Feedburner have just enhanced their free service still further by, as they put it, introducing "an interactive RSS service to engage subscribers... The company will also release a full set of open APIs (Application Programming Interfaces) to allow third-party developers to build and integrate custom FeedFlare services.".
What that means is this: if you activate the new Feedflare option (once logged in to Feedburner, Feedflare is under the Optimize tab for the feed), you can choose to add extra links to the end of each post in your Feedburner feed:
(you'll see I've ticked all the options except one which isn't relevant to this blog as it works only for Wordpress users; as it hides absent items I feel that picking all the options won't clutter up my feed too much. And I'm really pleased that Feedburner have added the ability to view the CC licence, though in a different way from what I'd suggested (clickable CC logo) in my post on full/partial feeds.)
Now my feed looks like this (in browser-friendly view and also in Feed Demon), with a new line of links at the end of each post:
They're pretty self-explanatory; the "Recent tags" link lists what tags people have tagged your post with recently on Delicious, and when clicked it will take you to the page on Del.icio.us showing who's bookmarked that post.
But remember that you have to enable Feedflare separately for each of your feeds, if you've burned more than one (e.g. to offer your readers both full and partial feeds).
[Edited later:] Feedburner have now provided more info about the new enhancements on their blog - it all sounds excellent: "This is just phase one of FeedFlare... Very soon, we'll provide publishers with the ability to tie FeedFlare into the originating web site content. This will give publishers the ability to ensure that a consistent set of actions and meta-data are displayed alongside the content wherever it is consumed. There have been numerous how-to's for integrating tags and other services into web content, but FeedFlare will simplify this process and provide publishers with an architecture for genernalized content item processing - a CMS-independent plug-in framework for web services, if you will (and you should)... Shortly after we launch FeedFlare for Web sites, we will launch our favorite part of this service: an open API for adding new FeedFlare services... we will publish a complete specification and API with examples. Anybody can write to the spec, and publishers will be able to start using these new services immediately. There is no application process or submission form at FeedBurner - services that implement the specification will just work..."
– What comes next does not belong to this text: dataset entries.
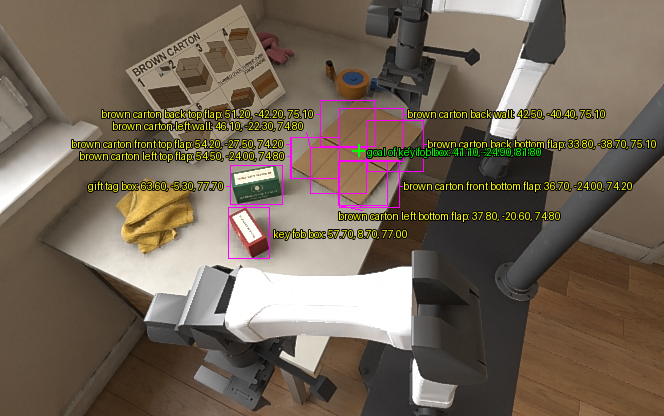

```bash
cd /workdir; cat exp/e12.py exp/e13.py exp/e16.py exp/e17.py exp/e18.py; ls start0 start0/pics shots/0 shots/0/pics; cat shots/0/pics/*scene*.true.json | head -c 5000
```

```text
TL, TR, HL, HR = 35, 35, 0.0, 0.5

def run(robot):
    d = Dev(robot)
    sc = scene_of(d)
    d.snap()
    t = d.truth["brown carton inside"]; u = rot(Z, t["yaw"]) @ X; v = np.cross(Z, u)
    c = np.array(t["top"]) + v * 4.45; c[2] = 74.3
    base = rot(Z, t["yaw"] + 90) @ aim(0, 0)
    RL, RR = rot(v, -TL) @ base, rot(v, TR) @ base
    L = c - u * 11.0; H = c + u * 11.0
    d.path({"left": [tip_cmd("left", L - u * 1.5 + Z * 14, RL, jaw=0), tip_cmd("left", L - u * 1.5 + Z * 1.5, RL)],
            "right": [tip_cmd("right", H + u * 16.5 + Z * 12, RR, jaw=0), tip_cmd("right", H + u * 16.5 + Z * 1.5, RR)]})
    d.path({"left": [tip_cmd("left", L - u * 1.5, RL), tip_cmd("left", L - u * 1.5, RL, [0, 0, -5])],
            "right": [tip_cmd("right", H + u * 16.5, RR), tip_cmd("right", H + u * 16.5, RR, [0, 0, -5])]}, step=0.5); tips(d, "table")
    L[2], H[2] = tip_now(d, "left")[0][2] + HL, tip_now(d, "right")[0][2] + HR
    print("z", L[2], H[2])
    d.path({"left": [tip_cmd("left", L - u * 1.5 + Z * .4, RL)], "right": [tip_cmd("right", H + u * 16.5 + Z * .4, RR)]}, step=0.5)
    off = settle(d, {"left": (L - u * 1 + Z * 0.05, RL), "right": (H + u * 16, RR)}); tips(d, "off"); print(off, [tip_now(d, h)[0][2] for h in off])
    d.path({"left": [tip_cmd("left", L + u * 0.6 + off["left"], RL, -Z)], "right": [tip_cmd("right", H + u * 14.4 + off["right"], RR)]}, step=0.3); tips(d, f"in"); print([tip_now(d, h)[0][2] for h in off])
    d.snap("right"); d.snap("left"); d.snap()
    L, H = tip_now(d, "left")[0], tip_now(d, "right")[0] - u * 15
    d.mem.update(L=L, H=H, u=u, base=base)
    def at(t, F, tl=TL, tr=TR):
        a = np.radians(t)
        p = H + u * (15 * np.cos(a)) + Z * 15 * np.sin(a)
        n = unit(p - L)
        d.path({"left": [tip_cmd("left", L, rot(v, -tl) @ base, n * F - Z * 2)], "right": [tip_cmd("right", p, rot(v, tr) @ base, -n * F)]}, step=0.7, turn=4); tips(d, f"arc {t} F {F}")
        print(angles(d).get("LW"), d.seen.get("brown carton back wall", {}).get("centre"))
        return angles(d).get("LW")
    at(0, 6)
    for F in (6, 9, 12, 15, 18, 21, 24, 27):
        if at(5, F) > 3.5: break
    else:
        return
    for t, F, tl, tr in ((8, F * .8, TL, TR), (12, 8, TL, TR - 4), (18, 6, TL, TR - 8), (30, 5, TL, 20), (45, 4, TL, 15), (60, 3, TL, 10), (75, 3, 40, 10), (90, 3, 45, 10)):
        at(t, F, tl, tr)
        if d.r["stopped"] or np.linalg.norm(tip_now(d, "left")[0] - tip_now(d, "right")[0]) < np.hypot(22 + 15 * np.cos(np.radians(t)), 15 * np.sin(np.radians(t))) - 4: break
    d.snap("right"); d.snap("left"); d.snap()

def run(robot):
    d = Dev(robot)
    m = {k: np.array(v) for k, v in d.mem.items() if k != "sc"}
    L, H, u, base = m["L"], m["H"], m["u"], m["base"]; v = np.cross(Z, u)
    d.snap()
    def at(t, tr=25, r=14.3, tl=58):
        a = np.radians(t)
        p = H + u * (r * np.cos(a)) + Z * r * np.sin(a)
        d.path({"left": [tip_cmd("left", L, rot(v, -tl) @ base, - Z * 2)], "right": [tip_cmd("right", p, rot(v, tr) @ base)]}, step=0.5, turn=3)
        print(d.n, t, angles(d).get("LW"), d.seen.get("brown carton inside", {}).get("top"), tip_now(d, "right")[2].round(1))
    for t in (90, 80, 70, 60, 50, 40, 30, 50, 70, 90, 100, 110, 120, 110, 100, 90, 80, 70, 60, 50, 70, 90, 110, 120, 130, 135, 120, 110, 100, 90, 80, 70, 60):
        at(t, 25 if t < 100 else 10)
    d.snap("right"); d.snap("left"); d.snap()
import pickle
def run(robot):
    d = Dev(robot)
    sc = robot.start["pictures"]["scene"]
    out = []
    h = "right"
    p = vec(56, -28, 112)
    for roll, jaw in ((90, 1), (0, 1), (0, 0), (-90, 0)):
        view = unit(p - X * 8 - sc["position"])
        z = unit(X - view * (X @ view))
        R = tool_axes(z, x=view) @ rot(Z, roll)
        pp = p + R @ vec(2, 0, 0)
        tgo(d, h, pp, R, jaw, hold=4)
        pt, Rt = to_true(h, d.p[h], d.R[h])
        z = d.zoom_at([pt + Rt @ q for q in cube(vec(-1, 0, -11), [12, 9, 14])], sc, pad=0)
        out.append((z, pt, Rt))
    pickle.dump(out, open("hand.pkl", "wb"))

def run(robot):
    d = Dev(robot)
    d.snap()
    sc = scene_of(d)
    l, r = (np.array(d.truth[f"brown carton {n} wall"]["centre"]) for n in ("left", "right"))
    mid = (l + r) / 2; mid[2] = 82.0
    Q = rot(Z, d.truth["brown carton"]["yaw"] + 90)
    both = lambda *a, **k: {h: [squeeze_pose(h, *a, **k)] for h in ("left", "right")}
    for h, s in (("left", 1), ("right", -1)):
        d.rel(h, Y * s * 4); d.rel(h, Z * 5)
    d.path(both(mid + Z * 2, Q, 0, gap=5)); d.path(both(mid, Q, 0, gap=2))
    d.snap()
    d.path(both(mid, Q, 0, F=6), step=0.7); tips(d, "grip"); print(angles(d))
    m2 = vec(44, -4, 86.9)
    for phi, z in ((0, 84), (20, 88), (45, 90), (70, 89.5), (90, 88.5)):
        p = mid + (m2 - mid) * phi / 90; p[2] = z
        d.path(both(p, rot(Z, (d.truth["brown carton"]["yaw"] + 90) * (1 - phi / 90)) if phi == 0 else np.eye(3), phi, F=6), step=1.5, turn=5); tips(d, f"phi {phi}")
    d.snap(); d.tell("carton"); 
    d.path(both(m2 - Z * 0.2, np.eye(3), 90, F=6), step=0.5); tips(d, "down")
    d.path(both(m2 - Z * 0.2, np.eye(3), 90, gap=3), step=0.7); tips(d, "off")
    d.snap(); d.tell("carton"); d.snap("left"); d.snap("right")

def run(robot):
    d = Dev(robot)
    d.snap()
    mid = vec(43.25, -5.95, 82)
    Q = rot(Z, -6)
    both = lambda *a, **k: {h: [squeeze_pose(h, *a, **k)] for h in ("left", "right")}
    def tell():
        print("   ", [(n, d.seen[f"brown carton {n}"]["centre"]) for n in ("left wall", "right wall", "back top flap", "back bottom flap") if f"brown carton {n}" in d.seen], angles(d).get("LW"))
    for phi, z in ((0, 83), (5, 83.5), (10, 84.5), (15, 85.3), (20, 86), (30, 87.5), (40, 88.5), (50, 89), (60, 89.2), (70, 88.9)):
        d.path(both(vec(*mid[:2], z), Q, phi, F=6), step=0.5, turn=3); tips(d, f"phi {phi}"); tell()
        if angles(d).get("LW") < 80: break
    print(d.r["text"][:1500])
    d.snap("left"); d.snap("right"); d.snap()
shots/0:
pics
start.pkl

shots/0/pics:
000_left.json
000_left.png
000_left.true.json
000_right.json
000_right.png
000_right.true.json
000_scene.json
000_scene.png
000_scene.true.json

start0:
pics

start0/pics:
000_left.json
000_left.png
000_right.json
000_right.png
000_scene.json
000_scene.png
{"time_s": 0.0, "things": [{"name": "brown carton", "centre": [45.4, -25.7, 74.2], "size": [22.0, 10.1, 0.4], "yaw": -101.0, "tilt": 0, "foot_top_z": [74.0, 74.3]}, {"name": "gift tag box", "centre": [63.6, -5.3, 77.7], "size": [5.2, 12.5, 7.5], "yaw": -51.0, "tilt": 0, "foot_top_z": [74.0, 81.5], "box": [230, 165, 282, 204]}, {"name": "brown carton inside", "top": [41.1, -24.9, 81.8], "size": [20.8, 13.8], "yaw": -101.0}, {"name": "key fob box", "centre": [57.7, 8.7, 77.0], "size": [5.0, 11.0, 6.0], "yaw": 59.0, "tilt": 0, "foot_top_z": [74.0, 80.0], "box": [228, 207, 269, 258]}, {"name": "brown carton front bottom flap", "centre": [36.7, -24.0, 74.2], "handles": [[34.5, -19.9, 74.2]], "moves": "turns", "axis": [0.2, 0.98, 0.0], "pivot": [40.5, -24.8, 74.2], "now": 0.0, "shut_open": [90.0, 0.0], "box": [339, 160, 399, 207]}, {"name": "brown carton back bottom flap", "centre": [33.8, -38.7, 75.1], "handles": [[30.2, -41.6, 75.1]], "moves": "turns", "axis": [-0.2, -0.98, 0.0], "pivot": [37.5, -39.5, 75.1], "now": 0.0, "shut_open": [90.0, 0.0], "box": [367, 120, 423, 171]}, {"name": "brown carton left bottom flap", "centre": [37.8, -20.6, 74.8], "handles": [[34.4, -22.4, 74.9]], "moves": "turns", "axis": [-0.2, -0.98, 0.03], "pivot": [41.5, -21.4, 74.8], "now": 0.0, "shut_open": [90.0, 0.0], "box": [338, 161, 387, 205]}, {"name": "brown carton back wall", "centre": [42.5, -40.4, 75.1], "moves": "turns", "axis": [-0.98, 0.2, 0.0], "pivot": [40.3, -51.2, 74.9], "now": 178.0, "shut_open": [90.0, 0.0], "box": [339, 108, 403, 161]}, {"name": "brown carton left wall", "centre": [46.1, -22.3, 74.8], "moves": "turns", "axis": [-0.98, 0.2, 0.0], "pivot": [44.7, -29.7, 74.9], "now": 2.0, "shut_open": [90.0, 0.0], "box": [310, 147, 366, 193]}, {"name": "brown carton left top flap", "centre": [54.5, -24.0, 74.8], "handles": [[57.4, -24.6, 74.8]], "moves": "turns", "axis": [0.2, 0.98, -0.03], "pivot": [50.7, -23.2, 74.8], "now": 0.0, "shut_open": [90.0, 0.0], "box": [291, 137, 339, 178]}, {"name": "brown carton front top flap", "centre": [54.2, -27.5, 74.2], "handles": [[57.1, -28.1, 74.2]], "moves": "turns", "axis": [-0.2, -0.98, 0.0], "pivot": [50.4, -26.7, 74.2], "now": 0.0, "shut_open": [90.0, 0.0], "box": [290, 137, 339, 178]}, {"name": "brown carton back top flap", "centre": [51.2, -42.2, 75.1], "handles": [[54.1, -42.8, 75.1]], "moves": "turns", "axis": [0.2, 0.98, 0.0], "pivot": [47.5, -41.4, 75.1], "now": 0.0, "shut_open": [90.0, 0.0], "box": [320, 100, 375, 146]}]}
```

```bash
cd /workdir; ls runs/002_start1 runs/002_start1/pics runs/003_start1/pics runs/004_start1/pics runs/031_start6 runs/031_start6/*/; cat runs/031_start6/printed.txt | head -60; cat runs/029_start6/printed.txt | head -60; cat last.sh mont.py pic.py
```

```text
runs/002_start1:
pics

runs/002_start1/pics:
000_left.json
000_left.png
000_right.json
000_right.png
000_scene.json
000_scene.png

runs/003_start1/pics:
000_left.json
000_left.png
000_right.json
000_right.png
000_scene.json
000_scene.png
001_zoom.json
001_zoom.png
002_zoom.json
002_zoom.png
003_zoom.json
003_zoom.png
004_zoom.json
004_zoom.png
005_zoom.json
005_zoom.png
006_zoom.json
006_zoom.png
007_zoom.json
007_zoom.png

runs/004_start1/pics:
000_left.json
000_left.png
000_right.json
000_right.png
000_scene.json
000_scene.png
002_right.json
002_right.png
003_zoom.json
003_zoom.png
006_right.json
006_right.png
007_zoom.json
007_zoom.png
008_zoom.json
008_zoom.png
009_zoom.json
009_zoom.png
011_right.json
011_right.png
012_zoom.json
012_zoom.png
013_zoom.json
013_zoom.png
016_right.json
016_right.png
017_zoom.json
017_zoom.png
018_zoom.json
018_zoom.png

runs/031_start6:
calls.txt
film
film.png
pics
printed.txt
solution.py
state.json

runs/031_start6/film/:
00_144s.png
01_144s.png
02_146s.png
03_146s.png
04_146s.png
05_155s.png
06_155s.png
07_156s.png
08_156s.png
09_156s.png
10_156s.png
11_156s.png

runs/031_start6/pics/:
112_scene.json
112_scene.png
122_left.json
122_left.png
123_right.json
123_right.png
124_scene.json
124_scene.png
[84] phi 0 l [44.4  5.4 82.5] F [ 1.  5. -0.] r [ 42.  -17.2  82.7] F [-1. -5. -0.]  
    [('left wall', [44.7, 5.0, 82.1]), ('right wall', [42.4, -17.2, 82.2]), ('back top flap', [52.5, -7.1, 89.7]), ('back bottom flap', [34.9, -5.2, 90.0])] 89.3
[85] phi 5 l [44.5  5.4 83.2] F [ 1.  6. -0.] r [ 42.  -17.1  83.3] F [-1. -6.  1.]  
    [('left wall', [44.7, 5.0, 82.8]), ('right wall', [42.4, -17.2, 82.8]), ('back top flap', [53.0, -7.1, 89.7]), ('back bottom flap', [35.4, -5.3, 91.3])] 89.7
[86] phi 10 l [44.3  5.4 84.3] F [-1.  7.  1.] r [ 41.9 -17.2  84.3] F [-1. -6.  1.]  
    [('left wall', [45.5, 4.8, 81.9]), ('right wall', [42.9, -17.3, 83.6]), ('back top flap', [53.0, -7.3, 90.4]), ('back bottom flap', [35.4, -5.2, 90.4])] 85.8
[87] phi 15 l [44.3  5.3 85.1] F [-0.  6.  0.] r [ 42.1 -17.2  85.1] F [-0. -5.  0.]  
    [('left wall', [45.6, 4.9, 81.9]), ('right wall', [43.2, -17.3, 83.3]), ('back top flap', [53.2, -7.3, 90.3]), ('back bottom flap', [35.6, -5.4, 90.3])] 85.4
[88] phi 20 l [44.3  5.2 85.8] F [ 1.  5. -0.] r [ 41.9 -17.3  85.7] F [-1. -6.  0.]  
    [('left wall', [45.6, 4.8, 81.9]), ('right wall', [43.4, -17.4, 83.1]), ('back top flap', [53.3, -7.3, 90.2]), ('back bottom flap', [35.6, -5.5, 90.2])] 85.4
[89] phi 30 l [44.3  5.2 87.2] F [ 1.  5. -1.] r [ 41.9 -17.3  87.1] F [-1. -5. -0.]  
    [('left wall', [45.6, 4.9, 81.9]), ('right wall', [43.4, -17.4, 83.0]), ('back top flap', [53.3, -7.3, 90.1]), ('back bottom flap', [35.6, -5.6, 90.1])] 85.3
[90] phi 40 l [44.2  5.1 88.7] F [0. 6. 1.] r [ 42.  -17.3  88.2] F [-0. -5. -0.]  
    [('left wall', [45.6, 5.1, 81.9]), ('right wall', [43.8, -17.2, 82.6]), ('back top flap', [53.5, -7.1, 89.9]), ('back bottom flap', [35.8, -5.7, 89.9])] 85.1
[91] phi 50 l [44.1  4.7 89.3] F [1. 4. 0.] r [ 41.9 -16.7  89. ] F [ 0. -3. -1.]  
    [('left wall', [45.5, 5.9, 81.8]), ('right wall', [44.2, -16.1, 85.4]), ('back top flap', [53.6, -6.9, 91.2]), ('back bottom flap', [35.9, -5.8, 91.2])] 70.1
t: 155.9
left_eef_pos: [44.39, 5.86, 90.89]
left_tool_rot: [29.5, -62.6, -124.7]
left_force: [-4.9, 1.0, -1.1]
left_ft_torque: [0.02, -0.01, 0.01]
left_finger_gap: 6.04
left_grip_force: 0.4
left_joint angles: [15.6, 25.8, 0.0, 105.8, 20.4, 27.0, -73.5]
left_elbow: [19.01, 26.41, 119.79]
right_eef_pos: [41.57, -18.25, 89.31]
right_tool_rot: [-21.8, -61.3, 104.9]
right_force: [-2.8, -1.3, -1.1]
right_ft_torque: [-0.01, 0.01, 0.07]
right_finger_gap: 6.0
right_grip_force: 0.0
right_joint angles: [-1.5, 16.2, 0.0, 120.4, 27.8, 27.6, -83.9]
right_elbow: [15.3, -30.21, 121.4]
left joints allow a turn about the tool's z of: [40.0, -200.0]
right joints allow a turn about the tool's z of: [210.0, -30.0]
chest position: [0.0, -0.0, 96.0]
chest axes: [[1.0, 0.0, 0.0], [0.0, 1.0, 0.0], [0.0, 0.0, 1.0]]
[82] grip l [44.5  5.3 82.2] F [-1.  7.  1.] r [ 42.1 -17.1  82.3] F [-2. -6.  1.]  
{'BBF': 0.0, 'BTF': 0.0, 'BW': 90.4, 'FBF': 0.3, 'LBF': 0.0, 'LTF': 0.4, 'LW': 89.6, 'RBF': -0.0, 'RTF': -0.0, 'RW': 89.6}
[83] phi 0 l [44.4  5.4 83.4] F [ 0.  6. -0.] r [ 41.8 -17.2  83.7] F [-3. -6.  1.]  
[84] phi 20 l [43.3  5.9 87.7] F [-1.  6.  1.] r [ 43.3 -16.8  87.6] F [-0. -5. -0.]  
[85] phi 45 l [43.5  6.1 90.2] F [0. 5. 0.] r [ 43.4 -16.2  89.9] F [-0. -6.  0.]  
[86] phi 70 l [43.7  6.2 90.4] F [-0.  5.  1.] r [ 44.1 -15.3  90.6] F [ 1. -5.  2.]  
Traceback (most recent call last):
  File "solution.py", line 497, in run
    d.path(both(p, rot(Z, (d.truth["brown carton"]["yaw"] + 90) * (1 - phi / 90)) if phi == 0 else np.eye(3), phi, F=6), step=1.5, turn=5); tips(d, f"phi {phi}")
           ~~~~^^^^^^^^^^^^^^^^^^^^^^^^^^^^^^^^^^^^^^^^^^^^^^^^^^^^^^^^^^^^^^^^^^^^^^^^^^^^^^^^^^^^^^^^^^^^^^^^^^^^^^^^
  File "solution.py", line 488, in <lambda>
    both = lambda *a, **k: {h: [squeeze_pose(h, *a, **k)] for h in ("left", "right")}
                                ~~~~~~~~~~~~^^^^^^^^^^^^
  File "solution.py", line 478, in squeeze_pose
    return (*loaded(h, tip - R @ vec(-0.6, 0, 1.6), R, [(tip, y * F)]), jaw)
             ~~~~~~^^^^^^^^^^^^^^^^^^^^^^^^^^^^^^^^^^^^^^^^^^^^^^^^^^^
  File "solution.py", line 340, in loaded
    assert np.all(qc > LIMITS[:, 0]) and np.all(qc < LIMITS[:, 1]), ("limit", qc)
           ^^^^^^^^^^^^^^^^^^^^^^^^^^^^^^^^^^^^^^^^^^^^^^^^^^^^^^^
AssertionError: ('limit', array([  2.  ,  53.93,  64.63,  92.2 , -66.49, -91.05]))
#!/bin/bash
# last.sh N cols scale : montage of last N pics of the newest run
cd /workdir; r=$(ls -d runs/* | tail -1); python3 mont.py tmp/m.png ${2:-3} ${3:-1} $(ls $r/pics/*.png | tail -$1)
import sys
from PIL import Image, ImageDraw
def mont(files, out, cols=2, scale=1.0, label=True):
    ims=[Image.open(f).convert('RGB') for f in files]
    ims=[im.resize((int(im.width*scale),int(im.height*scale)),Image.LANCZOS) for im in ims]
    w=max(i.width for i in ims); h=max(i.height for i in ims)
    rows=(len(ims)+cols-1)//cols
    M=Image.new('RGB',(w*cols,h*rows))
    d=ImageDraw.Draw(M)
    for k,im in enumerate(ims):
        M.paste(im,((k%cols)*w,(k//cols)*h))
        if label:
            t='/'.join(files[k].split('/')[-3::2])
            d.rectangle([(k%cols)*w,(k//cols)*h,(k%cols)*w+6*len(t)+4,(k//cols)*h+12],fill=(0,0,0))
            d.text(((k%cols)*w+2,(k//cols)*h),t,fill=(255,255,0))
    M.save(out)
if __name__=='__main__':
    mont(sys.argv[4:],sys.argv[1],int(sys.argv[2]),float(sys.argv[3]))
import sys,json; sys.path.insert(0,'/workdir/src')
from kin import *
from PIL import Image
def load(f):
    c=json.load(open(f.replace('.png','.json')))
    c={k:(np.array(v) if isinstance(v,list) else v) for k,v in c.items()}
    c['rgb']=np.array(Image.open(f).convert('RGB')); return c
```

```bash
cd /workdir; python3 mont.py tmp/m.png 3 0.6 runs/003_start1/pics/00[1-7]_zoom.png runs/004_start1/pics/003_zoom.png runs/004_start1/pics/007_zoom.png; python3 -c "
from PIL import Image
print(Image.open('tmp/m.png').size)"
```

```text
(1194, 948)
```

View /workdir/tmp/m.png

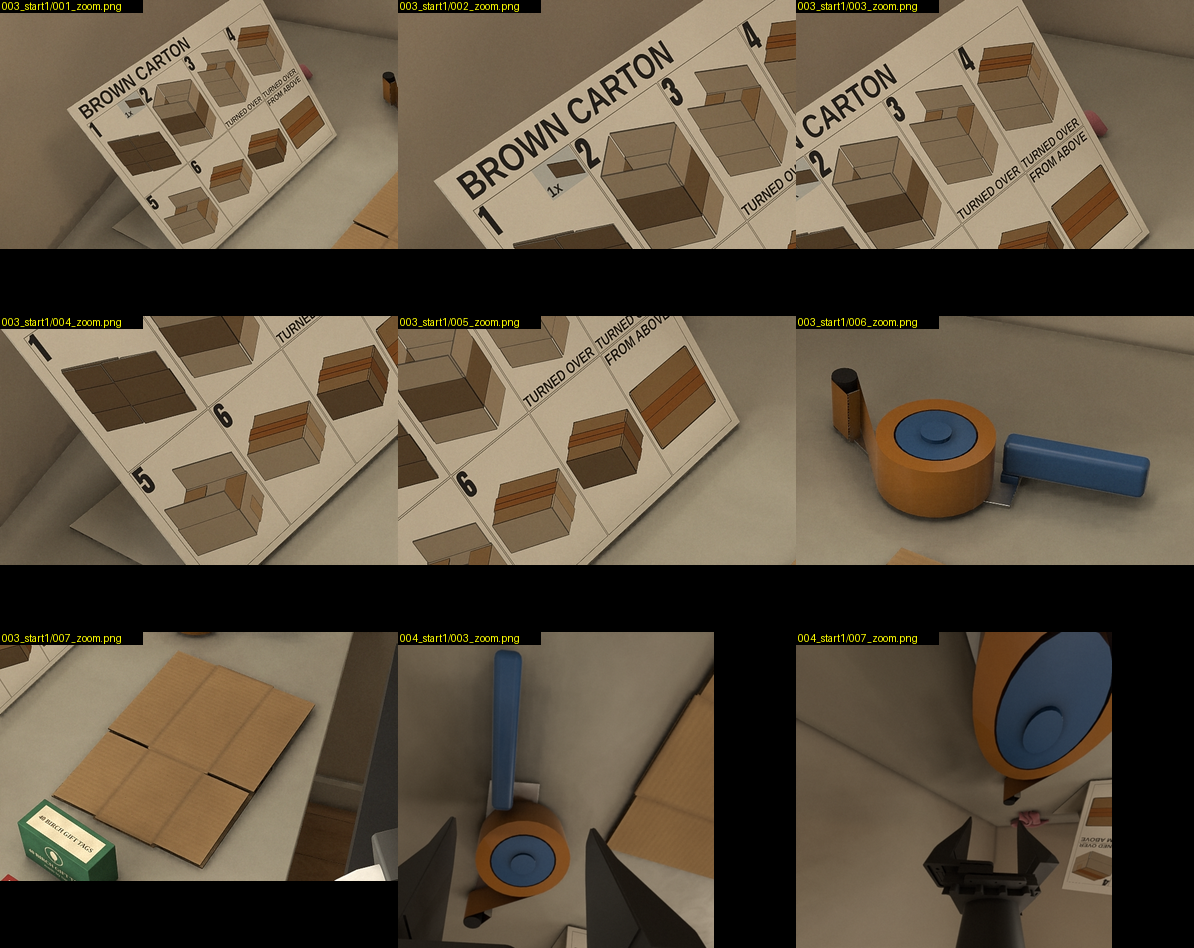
[Edited later:] Thanks to John of Feedburner for his comment - I was just too quick off the mark and impatient, it does indeed work, and showed on Bloglines etc a few hours later.
One problem is that clearly there are still some problems with the new service, and it seems to me that more testing and tinkering is needed. While the new links display fine in some readers, it won't in others - notably, in Bloglines, where the post just looks like this, i.e. sans the whizzy new links that should appear:
It's the same with Google Reader, I won't include yet another screenshot, you get the picture.
Also, if you offer Feedblitz email subscriptions to your blog, note that the new links are really graphics, not text, so subscribers who have set their email not to display images won't see the link descriptions.
So, clearly there is still work to be done in getting the links to display in all feed readers (and perhaps Feedburner could consider using link text instead of graphics, to overcome a possible email pic display problem for some users - especially as the pics are of text anyway.) [Edited later:] John has now also explained why they use graphics, clearly they've thought all this through very well, see his comment below.
I also think that, while the link to bookmark a post on Delicious is useful, given that feeds are continually updated and changing (showing only the X most recent posts on a blog), it may be that in some cases the post in question will have dropped off the feed by the time it gets bookmarked on Delicious or linked to by a blog indexed on Technorati. However the link can be helpful when people are quick off the mark tagging or linking to a post, as you can see in the example pic above.
The future of feedsThese changes I think illustrate a trend: that feeds are increasingly converging with webpages in many ways, with similar features being added to feeds (e.g. "email this post", which was built into the standard Blogger template, and the ability to bookmark a post on Delicious, which I added to my blog a while back - see my howto). The future plans of Feedburner sound like just the start.
Another area of convergence is advertising. One supposed objection to offering full feeds is that people want to draw readers to their main websites where their ads are located, see e.g. this Guardian article last week). But, as that article also observes, ads are being introduced into feeds, e.g. Google's Adsense for feeds which is currently in beta. While there are views that advertising on feeds won't be as effective as advertising on webpages, I'm not quite sure why not, myself. Personally, as a consumer I'd be equally likely to click on an ad in a feed as in a blog or webpage, depending on its relevance to me and how it's been presented; and I'm confident that the way ads are presented in feeds will rapidly improve. As regular readers of my blog know, I believe in consumer choice - if people want full feeds, then give them the option.
People are doing more and more clever things with feeds, taking advantage of their flexibility - and I do believe that we're only scratching the surface so far in terms of the possibilities.